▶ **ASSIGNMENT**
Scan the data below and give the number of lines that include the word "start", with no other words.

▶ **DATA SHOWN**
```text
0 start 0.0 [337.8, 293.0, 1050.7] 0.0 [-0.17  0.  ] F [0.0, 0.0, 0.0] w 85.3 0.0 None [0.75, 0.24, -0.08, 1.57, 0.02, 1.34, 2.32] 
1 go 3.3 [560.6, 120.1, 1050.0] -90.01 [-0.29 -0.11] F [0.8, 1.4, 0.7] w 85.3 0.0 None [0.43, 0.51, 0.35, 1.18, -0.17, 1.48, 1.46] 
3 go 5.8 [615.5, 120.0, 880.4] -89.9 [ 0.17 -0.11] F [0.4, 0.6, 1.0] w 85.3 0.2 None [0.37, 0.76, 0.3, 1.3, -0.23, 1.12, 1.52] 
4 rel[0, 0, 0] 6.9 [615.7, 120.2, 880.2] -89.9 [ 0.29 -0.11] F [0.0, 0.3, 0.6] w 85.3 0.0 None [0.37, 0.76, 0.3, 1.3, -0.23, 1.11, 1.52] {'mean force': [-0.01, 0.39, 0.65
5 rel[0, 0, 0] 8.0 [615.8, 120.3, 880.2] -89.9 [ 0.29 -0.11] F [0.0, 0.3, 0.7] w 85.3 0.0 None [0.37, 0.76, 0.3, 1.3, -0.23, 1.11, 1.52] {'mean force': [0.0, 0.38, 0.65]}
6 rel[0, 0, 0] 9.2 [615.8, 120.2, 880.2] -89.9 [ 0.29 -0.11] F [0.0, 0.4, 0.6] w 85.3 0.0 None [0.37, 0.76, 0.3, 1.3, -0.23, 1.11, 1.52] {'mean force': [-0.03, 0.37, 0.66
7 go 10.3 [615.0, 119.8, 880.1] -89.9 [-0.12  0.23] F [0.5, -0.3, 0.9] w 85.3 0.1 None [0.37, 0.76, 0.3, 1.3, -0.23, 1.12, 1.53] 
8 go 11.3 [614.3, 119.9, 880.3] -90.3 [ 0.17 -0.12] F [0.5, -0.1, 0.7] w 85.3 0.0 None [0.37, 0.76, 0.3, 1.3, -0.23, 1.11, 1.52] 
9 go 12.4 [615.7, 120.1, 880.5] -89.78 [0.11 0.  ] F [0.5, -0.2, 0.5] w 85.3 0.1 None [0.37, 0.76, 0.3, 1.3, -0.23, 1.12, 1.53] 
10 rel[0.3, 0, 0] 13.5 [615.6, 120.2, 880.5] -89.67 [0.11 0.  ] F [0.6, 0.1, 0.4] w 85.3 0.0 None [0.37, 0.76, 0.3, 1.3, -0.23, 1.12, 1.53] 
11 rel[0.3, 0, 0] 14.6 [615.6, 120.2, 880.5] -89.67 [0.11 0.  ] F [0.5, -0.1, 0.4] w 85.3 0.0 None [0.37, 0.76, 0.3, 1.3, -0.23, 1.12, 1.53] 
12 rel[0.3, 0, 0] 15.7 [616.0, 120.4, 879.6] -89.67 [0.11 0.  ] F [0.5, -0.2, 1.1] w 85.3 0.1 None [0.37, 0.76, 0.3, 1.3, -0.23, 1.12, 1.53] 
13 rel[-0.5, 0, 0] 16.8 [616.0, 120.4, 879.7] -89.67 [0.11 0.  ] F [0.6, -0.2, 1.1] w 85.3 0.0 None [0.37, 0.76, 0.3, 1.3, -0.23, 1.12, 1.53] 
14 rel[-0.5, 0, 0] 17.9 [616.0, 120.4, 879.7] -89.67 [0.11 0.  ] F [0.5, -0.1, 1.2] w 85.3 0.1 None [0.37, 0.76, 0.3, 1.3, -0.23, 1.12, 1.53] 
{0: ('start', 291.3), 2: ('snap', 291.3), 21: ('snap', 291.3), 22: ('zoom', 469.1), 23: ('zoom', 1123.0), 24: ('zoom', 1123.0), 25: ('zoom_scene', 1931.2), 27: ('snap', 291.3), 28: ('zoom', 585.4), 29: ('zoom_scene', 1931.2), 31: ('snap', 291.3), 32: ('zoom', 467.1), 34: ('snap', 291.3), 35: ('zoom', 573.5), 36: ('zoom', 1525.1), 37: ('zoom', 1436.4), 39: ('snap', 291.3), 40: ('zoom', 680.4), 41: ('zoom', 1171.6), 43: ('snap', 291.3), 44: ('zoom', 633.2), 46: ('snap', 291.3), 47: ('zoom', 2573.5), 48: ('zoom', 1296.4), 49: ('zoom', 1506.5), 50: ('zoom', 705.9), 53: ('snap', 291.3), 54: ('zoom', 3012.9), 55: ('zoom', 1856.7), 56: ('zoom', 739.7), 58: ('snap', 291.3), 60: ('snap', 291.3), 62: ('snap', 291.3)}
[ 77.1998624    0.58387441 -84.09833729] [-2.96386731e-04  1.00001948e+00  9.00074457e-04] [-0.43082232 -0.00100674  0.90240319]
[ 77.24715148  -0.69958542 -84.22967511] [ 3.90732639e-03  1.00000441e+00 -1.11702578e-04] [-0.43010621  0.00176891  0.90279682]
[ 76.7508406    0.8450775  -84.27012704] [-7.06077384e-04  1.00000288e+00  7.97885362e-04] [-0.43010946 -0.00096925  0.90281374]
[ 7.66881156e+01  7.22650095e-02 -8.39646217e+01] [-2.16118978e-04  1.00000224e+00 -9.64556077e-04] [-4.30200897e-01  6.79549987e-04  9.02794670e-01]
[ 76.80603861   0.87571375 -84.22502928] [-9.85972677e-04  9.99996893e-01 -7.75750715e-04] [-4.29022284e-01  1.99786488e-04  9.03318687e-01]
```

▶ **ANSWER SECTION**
2